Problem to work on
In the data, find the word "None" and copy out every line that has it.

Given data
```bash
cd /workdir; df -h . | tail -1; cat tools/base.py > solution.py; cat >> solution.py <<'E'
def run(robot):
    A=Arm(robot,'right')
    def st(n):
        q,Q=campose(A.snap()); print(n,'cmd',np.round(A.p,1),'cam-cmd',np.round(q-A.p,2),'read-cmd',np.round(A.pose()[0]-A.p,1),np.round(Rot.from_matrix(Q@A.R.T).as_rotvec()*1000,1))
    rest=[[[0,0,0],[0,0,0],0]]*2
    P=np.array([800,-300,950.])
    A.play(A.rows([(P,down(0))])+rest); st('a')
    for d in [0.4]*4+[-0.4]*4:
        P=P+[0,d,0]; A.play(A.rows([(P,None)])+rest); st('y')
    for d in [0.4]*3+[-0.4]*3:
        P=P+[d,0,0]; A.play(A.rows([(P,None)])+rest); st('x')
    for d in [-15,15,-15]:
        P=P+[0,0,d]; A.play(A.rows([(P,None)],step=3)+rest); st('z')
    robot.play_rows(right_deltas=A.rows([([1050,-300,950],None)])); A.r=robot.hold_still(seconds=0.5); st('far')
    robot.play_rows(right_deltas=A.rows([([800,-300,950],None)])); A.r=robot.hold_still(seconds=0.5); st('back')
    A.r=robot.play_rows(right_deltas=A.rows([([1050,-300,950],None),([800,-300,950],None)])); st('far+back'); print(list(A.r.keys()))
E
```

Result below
        P=P+[0,d,0]; A.play(A.rows([(P,None)])+rest); st('y')
        P=P+[d,0,0]; A.play(A.rows([(P,None)])+rest); st('x')
        P=P+[0,0,d]; A.play(A.rows([(P,None)],step=3)+rest); st('z')
    robot.play_rows(right_deltas=A.rows([([1050,-300,950],None)])); A.r=robot.hold_still(seconds=0.5); st('far')
    robot.play_rows(right_deltas=A.rows([([800,-300,950],None)])); A.r=robot.hold_still(seconds=0.5); st('back')
    A.r=robot.play_rows(right_deltas=A.rows([([1050,-300,950],None),([800,-300,950],None)])); st('far+back'); print(list(A.r.keys()))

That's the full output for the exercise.